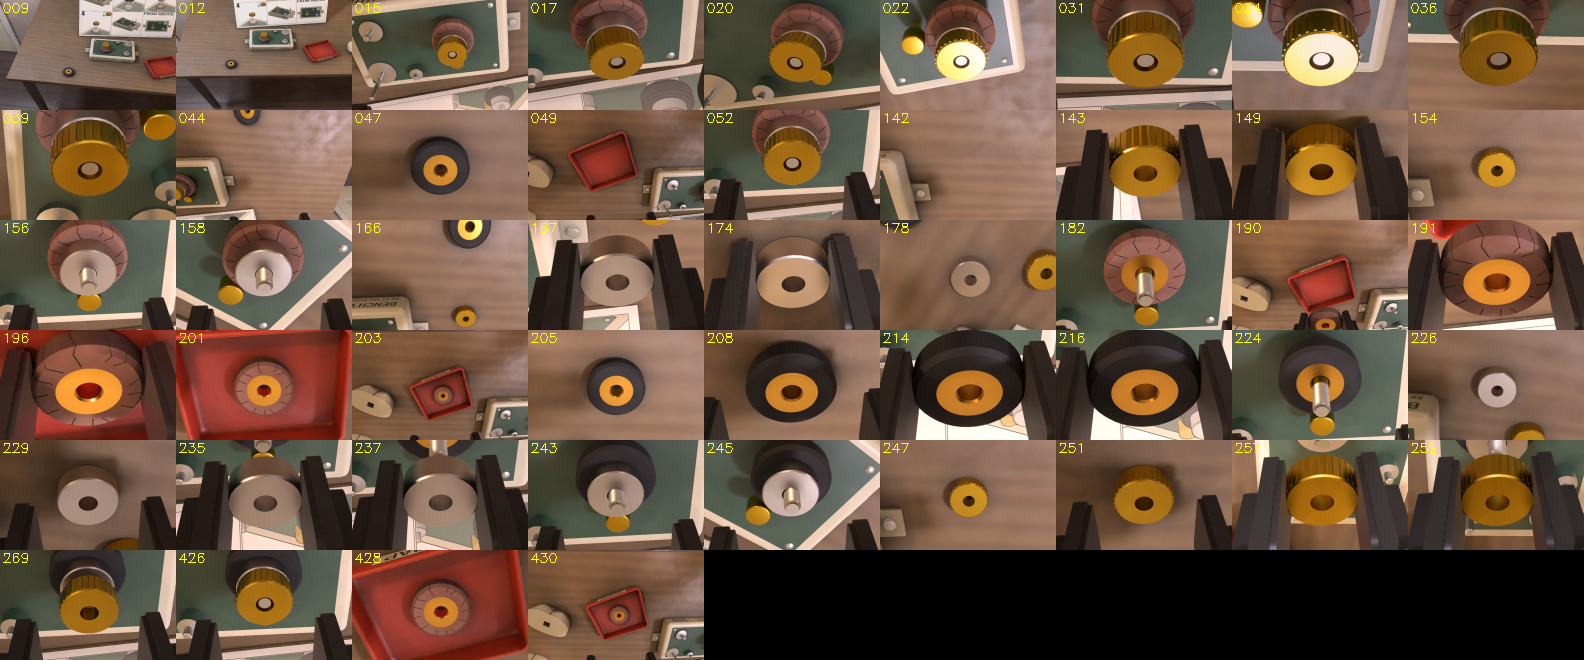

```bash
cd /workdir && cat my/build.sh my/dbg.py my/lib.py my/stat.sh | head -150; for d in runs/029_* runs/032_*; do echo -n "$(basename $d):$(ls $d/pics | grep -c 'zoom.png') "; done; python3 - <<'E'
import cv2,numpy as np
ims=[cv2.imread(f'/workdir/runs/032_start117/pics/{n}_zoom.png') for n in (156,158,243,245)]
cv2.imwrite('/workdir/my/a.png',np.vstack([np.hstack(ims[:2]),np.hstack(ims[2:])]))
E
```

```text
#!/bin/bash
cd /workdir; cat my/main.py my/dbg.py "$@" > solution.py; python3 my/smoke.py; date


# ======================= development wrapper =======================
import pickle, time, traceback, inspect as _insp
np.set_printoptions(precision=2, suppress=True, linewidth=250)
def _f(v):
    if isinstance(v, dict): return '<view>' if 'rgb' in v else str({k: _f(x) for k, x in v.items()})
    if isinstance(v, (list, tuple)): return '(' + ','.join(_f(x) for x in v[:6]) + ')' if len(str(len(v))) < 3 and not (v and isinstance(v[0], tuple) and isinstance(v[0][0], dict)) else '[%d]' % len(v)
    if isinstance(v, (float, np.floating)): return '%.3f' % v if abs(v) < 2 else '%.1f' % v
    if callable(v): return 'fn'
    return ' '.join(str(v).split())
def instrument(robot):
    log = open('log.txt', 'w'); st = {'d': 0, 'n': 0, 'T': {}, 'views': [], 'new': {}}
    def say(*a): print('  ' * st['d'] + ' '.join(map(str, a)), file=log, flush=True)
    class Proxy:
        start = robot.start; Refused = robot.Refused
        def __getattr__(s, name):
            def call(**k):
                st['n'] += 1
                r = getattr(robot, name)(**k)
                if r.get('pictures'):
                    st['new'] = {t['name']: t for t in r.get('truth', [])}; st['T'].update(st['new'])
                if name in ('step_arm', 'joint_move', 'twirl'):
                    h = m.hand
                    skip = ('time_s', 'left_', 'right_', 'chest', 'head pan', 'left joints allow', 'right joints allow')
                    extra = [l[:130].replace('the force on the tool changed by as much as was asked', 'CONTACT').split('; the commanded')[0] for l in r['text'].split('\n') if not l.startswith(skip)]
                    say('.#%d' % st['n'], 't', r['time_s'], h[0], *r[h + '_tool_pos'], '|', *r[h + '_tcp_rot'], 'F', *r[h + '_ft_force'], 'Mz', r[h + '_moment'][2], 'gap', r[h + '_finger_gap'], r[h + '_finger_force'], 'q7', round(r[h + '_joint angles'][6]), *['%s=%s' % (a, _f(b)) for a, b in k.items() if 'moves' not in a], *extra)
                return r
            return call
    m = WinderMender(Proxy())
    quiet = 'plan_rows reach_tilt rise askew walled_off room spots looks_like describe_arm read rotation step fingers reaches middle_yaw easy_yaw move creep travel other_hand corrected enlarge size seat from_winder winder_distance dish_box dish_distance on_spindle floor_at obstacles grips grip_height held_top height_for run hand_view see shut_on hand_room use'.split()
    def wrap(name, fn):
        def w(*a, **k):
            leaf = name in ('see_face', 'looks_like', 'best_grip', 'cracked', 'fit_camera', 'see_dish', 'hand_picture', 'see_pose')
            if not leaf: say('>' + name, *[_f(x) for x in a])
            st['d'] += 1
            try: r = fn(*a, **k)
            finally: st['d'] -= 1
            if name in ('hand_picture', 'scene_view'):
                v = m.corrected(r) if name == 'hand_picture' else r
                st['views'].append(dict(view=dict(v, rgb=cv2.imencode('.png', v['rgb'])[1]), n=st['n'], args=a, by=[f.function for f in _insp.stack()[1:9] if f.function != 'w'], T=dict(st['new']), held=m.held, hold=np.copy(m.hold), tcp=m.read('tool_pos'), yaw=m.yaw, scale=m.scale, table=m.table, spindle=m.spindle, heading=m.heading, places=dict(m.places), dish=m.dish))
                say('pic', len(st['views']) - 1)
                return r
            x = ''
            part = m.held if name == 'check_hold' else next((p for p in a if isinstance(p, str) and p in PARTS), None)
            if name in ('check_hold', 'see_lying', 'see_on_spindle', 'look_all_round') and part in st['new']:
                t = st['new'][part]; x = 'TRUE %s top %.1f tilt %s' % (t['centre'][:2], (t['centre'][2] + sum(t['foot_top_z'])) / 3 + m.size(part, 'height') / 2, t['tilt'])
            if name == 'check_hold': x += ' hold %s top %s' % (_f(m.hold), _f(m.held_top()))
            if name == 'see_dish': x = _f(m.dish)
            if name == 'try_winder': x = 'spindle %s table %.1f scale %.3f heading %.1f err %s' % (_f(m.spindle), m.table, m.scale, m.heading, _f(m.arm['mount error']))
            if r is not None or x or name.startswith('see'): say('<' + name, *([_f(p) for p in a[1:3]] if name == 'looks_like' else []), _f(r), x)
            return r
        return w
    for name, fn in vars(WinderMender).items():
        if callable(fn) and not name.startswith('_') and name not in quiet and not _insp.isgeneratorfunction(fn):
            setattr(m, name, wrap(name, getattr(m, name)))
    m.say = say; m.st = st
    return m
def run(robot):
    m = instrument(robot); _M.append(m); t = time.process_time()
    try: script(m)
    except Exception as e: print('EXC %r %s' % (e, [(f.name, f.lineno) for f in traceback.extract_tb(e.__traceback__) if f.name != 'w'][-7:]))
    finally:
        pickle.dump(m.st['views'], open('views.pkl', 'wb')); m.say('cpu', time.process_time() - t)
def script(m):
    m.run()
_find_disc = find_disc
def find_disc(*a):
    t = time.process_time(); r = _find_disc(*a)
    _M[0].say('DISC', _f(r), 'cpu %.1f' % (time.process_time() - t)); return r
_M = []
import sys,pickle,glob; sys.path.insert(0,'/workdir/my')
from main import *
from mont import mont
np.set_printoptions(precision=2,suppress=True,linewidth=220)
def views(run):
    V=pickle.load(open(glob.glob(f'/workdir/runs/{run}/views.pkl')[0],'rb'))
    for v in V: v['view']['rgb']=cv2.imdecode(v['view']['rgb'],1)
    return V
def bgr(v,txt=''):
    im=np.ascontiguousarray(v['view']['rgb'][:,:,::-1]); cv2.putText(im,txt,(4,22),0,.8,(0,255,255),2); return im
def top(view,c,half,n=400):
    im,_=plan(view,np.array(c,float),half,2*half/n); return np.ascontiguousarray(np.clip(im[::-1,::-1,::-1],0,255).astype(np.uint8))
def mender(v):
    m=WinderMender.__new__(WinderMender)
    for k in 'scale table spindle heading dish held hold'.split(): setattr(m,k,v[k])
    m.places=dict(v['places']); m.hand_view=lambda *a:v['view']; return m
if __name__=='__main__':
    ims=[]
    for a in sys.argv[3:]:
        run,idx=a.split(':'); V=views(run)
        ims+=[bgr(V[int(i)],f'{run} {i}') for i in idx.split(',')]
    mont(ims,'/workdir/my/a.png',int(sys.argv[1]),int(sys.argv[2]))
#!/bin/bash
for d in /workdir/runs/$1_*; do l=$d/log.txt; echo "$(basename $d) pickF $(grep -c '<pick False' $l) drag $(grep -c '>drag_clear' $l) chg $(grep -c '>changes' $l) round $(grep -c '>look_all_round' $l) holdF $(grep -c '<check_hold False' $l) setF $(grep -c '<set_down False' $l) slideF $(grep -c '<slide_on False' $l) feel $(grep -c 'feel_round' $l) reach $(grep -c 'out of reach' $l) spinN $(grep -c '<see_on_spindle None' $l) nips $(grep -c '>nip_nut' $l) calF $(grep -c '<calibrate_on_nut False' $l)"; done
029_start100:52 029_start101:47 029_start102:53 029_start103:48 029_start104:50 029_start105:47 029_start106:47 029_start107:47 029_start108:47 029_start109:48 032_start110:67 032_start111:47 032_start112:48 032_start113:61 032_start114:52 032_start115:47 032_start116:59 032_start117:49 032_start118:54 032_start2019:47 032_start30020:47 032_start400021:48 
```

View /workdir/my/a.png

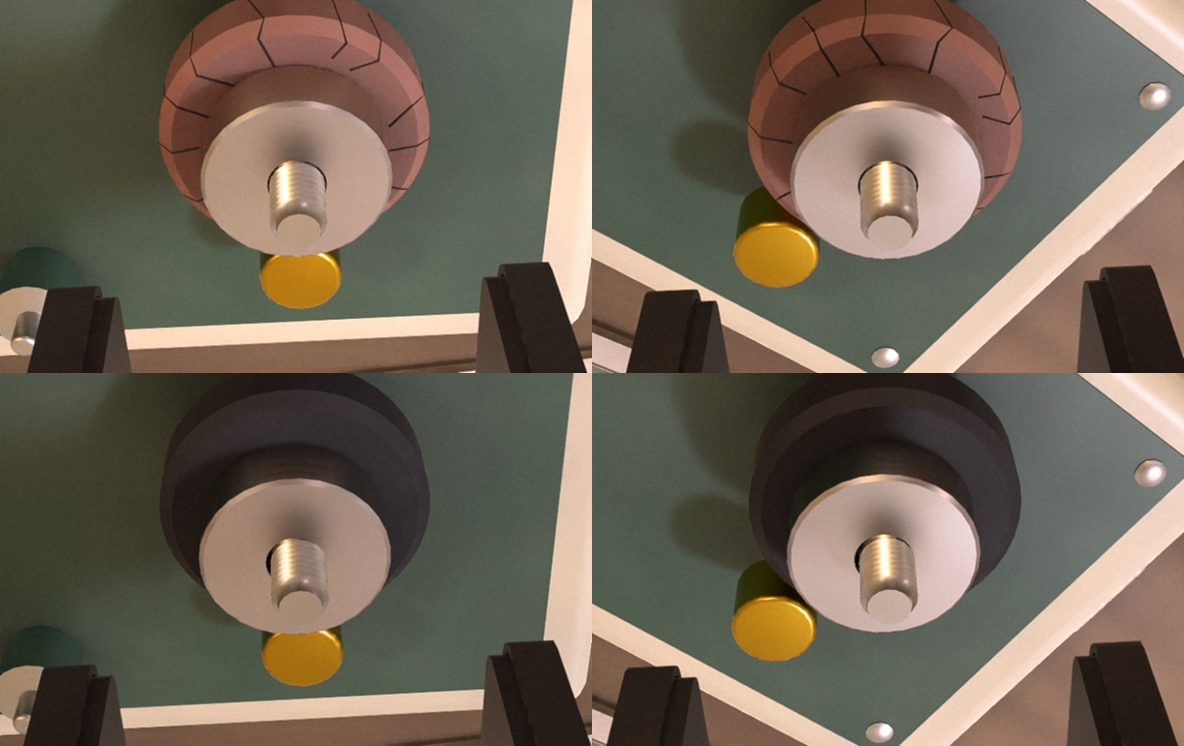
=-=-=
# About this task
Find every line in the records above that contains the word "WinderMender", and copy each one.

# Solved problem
    m = WinderMender(Proxy())
    for name, fn in vars(WinderMender).items():
    m=WinderMender.__new__(WinderMender)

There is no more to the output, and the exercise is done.